LSD Poisoning Workup
- Author: C Crawford Mechem, MD, MS, FACEP; Chief Editor: Robert G Darling, MD, FACEP more...
Laboratory Studies
- Diagnosis is made predominantly by history and physical examination. Direct diagnostic testing at identifying complications or excluding comorbidity.
- Routine urine or serum drug screens do not detect LSD. Specialized methods for confirmation exist but are not performed in most hospital laboratories. A radioimmunoassay is available for detecting LSD and its major metabolite, 2-oxy-LSD, in the urine. Urine remains positive for LSD up to 24-36 hours after ingesting 200-400 mg. However, given an accurate history, laboratory confirmation of LSD intoxication rarely is necessary. Levels in the urine do not correlate with severity of symptoms.
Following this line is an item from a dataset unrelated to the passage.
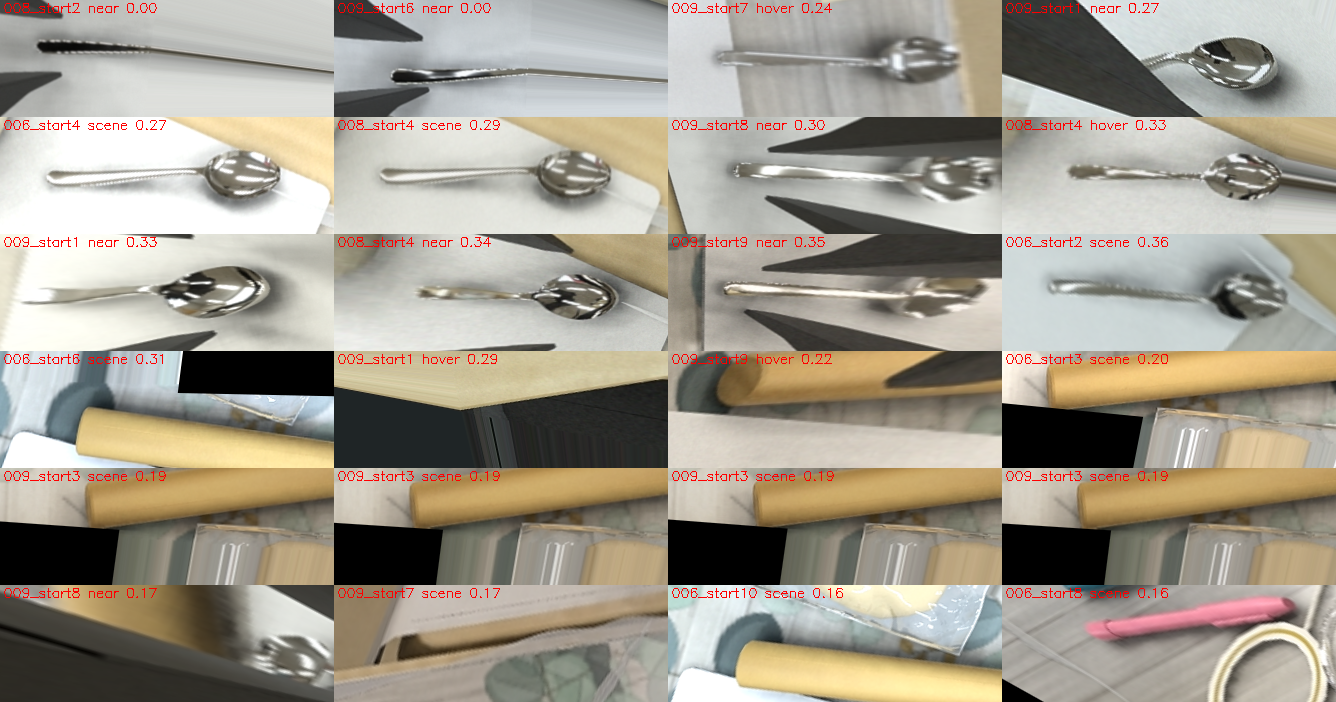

- Coagulation studies, total creatine phosphokinase, or serum electrolytes may be indicated in patients with seizures, coma, or a neuroleptic malignant syndrome–like presentation to identify coagulopathy or rhabdomyolysis or to exclude other diagnoses. Platelet dysfunction and associated bleeding have been reported in patients with large LSD overdoses.
Imaging Studies
- Imaging studies such as radiographs or CT scans rarely are necessary. However, they may aid in identifying complications of LSD use or in excluding other diagnoses.
Other Tests
- ECG may be appropriate if co-ingestion is possible or to exclude other causes of tachycardia.
Procedures
- Lumbar puncture may be indicated to exclude meningitis or encephalitis.